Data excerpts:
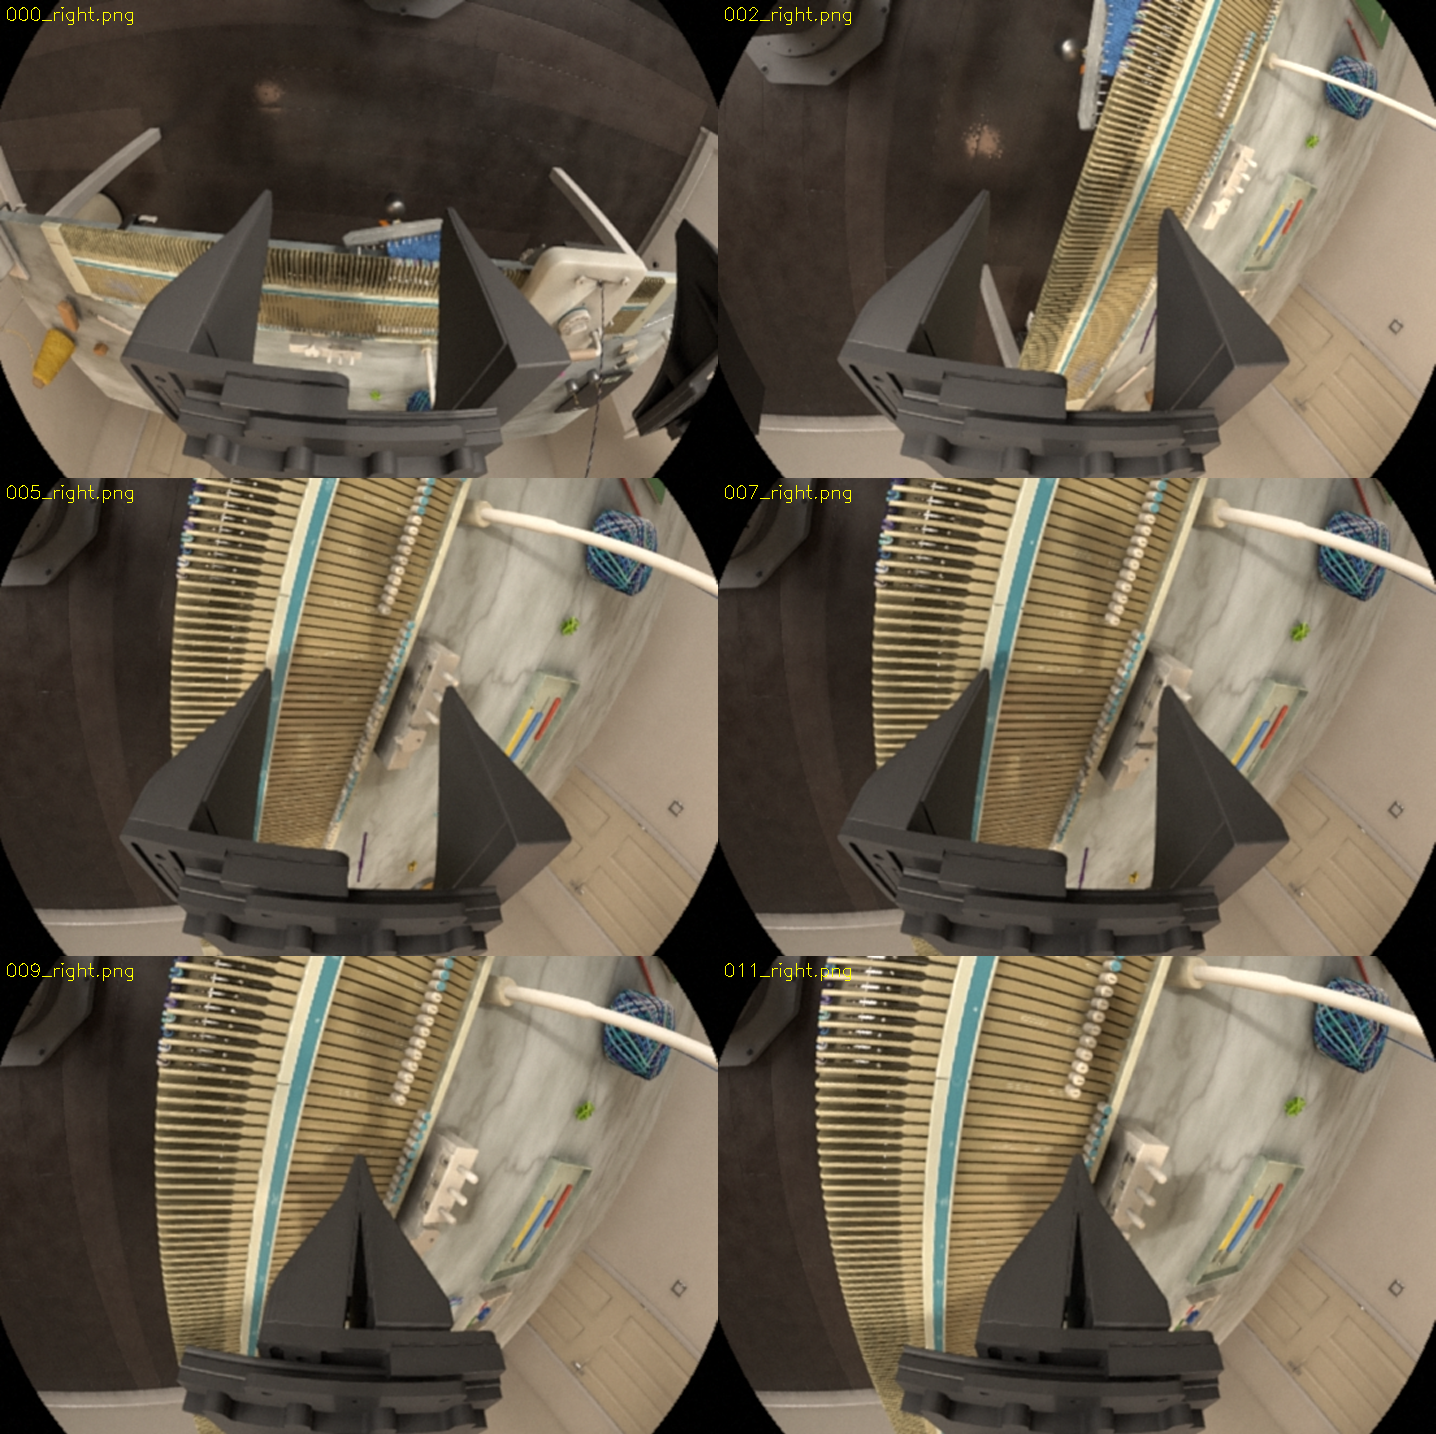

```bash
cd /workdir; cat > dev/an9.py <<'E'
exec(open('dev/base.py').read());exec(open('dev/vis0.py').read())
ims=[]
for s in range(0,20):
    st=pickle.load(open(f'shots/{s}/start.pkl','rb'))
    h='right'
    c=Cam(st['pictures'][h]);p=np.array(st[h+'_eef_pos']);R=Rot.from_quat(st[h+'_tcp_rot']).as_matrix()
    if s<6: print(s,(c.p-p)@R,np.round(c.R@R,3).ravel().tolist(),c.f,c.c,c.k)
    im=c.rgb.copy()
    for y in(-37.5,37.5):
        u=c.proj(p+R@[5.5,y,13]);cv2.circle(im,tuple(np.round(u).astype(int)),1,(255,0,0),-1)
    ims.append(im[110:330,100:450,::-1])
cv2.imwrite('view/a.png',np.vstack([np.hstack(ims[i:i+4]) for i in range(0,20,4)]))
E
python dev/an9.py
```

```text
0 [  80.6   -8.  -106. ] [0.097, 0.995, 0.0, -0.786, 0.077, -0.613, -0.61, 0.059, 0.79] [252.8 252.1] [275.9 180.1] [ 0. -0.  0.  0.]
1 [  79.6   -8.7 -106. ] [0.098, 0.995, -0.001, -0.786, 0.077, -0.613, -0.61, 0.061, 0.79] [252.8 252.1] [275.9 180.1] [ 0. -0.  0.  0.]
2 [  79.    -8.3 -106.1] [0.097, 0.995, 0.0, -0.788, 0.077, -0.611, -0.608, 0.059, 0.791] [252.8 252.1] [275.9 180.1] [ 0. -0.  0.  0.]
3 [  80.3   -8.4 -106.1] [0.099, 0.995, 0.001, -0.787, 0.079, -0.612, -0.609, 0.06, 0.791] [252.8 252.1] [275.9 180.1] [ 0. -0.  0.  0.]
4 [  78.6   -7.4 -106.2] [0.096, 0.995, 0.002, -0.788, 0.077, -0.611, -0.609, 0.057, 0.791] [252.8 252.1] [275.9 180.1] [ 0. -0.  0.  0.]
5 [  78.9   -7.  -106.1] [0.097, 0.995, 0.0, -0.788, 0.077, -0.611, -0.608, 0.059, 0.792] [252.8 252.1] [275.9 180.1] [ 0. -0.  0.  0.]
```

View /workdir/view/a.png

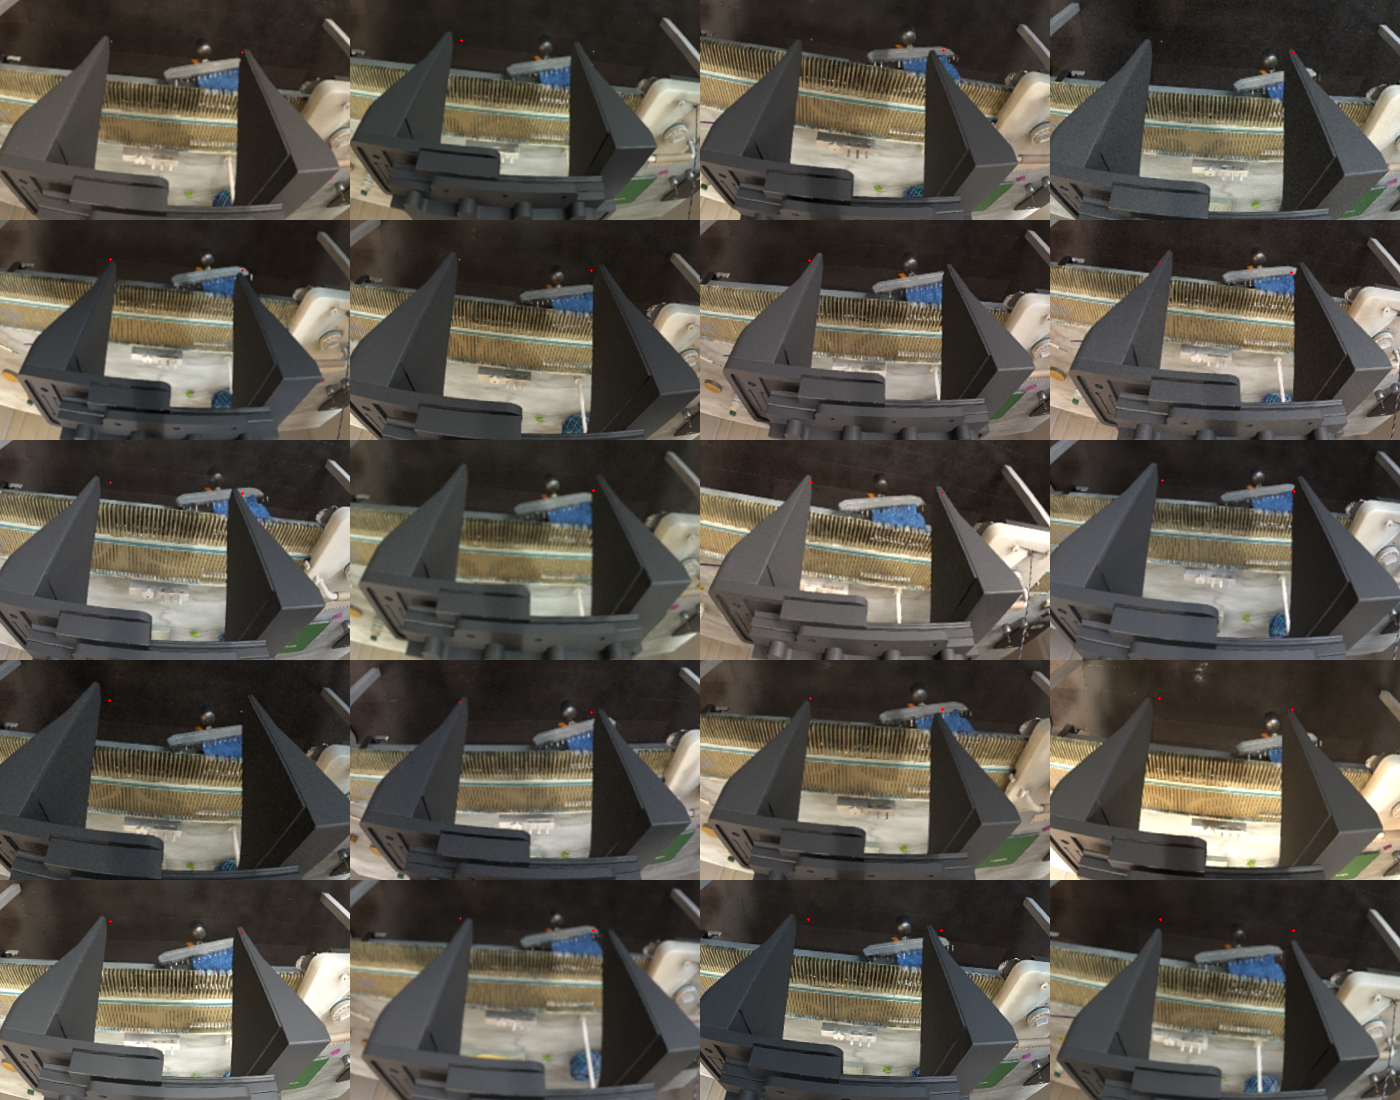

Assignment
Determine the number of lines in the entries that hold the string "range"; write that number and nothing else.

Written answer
2